For the second, you are more enjoyable on WNPR because spend less time hanging up on idiots and needing to tell ignorants, "It's been proved elsewhere, I don't have to do it all over again now".
But that doesn't work on public radio, does it? And even less so on NPR mothership product. There's no position so right-wing that it can't be "part of the conversation" because some thinktank hack with an impressive, established letterhead is in some managing editor's Rolodex, and saying something in a polite enough manner. You've heard what it takes to make someone like Tom Ashbrook shut someone up for lying. NPR doesn't know any better except privileging the lies of both the right and the left, and since the left is much more invested in the ideas of journalism, finding things out, and not, the imbalance is perceptible.
The most rewarding thing about following you to publc radio was getting a lot more of Tom Dankosky. So I was fascinated last September when he sat down with the NPR ombud and got her to admit some amazing things.
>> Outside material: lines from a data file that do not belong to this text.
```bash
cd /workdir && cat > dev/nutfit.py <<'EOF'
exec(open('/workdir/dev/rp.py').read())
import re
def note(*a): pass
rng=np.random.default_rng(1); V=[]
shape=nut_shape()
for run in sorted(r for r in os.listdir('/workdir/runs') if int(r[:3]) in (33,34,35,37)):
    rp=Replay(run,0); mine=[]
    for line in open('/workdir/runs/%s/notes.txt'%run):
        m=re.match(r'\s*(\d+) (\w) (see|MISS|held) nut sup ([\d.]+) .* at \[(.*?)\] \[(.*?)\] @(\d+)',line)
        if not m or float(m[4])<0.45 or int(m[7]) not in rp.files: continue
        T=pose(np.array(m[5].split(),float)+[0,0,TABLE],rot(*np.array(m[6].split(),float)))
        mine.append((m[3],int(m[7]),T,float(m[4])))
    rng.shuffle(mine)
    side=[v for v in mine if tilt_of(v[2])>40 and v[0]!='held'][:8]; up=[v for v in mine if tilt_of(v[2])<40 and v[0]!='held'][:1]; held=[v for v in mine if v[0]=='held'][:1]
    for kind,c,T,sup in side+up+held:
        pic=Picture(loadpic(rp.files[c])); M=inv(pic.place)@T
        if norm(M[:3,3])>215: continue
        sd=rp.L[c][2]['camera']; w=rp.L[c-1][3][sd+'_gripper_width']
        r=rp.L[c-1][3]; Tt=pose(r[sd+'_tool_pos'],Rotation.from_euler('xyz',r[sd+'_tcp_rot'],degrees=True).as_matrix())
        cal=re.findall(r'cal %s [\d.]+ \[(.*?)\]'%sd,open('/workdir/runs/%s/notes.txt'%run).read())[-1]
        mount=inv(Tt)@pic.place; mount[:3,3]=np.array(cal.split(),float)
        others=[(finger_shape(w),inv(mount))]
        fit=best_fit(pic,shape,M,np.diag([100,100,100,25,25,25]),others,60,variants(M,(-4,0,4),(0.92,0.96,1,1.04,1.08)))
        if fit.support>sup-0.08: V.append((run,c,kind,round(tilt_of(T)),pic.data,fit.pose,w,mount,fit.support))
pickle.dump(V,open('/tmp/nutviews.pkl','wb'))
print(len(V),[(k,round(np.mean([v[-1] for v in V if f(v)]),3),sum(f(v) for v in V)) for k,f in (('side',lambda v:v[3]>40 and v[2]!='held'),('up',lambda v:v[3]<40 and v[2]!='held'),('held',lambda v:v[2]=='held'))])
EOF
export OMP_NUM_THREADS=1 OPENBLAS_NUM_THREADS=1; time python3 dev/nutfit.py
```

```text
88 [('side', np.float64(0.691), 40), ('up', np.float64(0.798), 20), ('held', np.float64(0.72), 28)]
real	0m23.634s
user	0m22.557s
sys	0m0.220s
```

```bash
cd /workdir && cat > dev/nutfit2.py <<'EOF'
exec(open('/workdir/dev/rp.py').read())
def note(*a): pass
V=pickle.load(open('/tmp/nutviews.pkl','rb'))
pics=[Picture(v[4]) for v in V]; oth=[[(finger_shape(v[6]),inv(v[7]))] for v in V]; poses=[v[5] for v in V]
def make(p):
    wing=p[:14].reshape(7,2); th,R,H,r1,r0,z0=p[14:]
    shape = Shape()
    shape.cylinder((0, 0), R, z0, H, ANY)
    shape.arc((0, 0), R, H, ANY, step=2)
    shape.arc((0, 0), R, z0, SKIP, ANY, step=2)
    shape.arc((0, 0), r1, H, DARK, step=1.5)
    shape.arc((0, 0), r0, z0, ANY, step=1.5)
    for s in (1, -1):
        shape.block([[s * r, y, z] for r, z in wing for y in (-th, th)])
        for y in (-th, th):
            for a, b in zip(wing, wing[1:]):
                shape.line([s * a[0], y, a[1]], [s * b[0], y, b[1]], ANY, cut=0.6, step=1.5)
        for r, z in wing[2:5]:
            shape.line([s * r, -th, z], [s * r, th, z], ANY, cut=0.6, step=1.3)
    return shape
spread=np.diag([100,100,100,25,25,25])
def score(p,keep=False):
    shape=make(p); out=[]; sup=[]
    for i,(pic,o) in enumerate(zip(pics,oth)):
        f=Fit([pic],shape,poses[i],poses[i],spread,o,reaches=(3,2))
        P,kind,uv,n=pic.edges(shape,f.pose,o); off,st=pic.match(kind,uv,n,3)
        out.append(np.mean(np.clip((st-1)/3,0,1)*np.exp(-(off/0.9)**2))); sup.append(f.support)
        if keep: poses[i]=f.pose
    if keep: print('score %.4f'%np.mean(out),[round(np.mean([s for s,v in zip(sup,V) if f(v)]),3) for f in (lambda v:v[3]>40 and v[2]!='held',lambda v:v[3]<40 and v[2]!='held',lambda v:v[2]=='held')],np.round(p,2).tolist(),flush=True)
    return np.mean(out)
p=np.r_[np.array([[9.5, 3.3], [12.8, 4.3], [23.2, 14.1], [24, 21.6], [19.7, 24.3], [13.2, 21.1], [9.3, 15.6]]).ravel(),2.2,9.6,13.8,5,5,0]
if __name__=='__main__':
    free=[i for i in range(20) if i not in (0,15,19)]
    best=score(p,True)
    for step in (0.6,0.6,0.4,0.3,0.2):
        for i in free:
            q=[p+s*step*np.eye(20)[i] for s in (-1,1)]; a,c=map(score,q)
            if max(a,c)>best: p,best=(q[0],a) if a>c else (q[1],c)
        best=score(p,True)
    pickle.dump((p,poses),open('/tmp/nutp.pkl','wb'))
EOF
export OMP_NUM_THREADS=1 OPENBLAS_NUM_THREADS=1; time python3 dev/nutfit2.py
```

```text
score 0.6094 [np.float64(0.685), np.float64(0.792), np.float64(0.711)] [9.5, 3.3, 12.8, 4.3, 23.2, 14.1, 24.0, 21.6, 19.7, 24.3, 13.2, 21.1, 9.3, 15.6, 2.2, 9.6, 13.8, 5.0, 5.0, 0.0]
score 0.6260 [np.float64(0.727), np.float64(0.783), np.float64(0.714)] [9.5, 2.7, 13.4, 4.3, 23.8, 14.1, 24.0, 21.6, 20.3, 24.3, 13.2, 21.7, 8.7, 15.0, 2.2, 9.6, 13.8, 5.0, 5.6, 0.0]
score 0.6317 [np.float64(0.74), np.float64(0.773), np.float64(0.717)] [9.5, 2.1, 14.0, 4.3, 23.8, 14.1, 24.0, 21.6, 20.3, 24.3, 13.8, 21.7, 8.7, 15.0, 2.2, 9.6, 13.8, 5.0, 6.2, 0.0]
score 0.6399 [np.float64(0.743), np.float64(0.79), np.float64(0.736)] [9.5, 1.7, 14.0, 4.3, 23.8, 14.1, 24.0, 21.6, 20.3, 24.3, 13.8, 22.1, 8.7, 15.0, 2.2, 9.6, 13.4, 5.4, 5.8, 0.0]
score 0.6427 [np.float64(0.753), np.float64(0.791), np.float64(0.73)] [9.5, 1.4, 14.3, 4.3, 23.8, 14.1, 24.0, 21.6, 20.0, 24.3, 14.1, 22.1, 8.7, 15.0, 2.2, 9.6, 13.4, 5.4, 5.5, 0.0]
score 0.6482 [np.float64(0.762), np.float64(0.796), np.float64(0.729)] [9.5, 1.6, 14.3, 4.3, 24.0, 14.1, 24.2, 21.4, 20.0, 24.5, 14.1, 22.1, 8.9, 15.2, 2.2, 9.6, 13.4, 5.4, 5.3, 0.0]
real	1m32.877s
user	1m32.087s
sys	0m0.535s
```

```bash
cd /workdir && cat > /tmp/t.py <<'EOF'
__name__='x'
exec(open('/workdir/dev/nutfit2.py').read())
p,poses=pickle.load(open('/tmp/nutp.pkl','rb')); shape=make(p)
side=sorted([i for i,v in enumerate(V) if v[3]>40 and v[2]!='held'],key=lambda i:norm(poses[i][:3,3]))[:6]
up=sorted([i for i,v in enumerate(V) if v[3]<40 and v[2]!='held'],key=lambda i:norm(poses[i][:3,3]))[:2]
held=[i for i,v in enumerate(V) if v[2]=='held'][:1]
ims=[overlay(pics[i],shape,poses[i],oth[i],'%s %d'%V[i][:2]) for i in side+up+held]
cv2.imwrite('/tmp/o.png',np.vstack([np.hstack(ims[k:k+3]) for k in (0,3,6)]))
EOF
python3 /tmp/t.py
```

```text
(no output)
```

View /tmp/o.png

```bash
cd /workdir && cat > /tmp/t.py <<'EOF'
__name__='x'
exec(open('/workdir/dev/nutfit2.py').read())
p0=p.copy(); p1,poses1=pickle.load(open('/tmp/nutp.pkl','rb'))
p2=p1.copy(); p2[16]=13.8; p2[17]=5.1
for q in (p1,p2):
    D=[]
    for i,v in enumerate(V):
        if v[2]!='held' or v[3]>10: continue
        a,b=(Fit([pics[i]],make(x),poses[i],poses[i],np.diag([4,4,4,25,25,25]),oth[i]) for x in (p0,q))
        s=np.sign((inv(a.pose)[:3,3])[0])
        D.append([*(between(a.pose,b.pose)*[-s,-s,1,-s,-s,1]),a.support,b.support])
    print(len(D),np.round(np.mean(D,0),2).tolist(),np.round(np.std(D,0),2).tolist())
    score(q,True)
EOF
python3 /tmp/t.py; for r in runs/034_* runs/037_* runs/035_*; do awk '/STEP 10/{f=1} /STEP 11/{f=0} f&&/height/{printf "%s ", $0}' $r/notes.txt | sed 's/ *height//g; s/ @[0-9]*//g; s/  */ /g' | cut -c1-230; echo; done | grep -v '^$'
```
She said "NPR's journalism is straight down the middle" (okay, close enough, fine), but "NPR has to convince right-wingers that we're even-handed, without changing our journalistic output." (Remember, this was a month before the Juan Williams 'debacle', before millions of right-wingers came out of the woodwork to bemoan how much they "used to respect NPR".)
What kind of naive fool thinks that can ever be done? Has anyone at NPR Central had a real conversation with a Republican lately? The last "reasonable" one was spotted on Fox News this week yelling at clouds, complaining that kids are all listening to "enema man" and "snoop snoop poopy dog", preventing them from sending thank-you cards for Christmas gifts. Why did Alan Simpson say this? It's a function of bathing in the right-wing self-reinforcing echo chamber that he forgot to temper himself to sound moderate and reasonable.
Mr. Schiller's broken some sort of unwritten NPR rule and forgot to start his first paragraph about right-wing extremists with the phrase "But the Democrats...". The Teabaggers are ARE xenophobic. Actual Christians DO shudder over the Tea Party's use of "God" as a political weapon. Muslim voices sidelined from the news product in the USA RESULT in shoddier and less informative output.
But what NPR expects to accomplish by totally disowning all his words, and their interest in getting further comments from O'Keefe, is beyond me. I subscribe to Jay Rosen's idea that no news orgs are "above politics", that NPR has political enemies, and to not treat them differently from friends or neutral parties is to be a sitting duck. At long last, will that idea finally sink into NPR? As news professional to layperson, please tell me what I'm missing. When it comes to NPR, what will "make it better" for the right except taking a feed of Rush Limbaugh and broadcasting it on NPR stations 24x7? How many apologies will prevent the next attack?
Cordially,
Karl in Bloomfield
*Disclaimer: WNPR's local programming is not included in any of my lambastes against "NPR". This is a mothership problem. You, Mr. Dankosky, and Faith--when she's not sampling too much wine on the air, which is often--are worth every penny and word of praise.